Хоругви кланялись в дверях, как побежденные знамена, плыли коричневые лики и таинственные золотые слова, хвосты мело по полу.
— Посторонитесь…
— Батюшки, куда ж?
— Манька! Задавят…
— О ком же? (бас, шепот). Украинской народной республике?
— А черт ее знает (шепот).
— Кто ни поп, тот батька…
— Осторожно…
зазвенел, разнесся по всему собору хор… Толстый, багровый Толмашевский угасил восковую, жидкую свечу и камертон засунул в карман. Хору в коричневых до пят костюмах, с золотыми позументами, колыша белобрысыми, словно лысыми, головенками дискантов, качаясь кадыками, лошадиными головами басов, потек с темных, мрачных хор. Лавинами из всех пролетов, густея, давя друг друга, закипел в водоворотах, зашумел народ.
Из придела выплывали стихари, обвязанные, словно от зубной боли, головы с растерянными глазами, фиолетовые, игрушечные, картонные шапки. Отец Аркадий, настоятель кафедрального собора, маленький щуплый человек, водрузивший сверх серого клетчатого платка самоцветами искрящуюся митру, плыл, семеня ногами в потоке. Глаза у отца были отчаянные, тряслась бороденка.
— Крестный ход будет. Вали, Митька.
— Тише вы!
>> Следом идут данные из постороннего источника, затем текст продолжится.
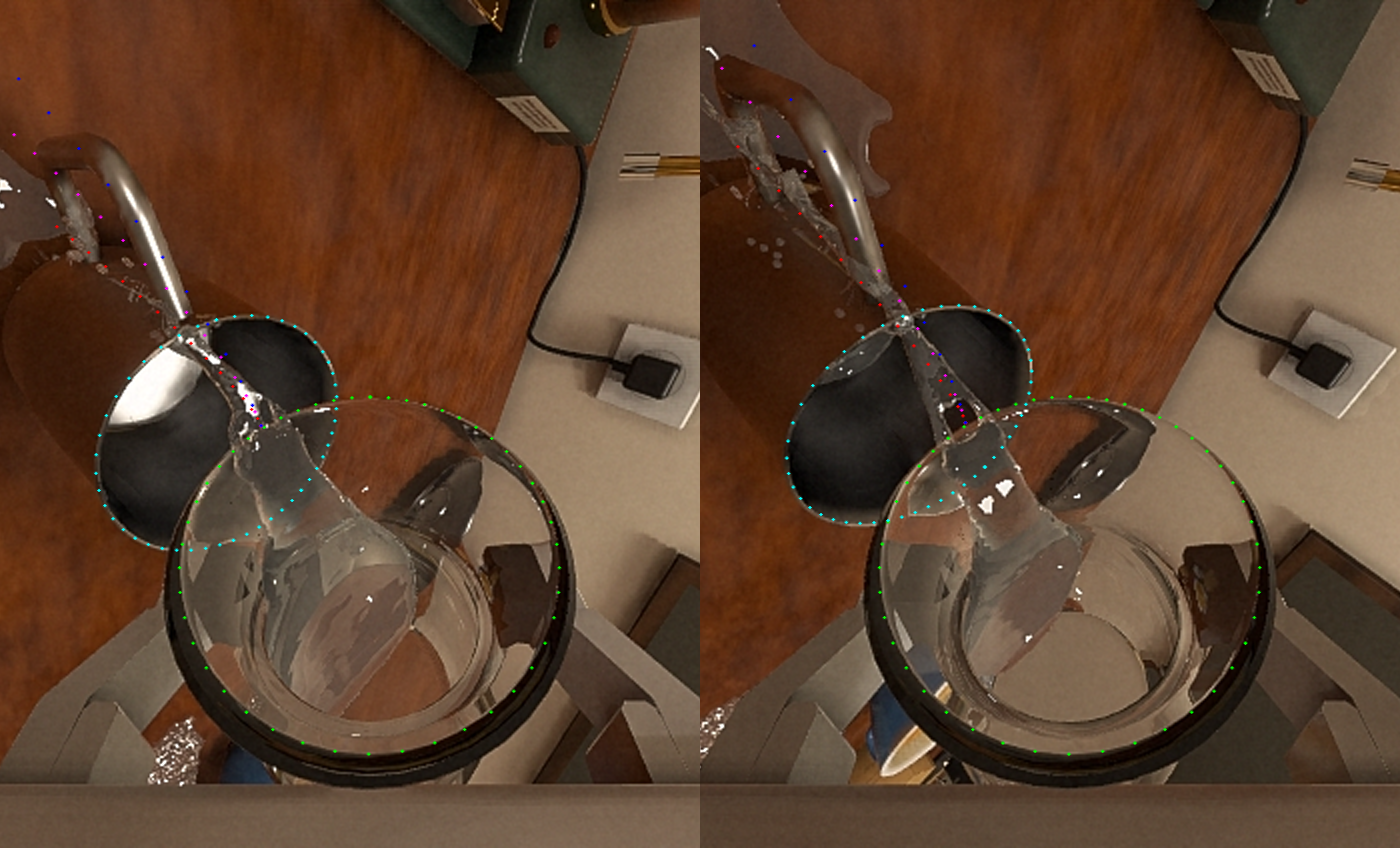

Куда лезете? Попов подавите…
— Туда им и дорога.
— Православные!! Ребенка задавили…
— Ничего не понимаю…
— Як вы не понимаете, то вы б ишлы до дому, бо тут вам робыть нема чого…
— Кошелек вырезали!!!
— Позвольте, они же социалисты. Так ли я говорю? При чем же здесь попы?
— Выбачайте.
— Попам дай синенькую, так они дьяволу обедню отслужат.
— Тут бы сейчас на базар, да по жидовским лавкам ударить. Самый раз…
— Я на вашей мови не размовляю.
— Душат женщину, женщину душат…
— Га-а-а-а… Га-а-а-а…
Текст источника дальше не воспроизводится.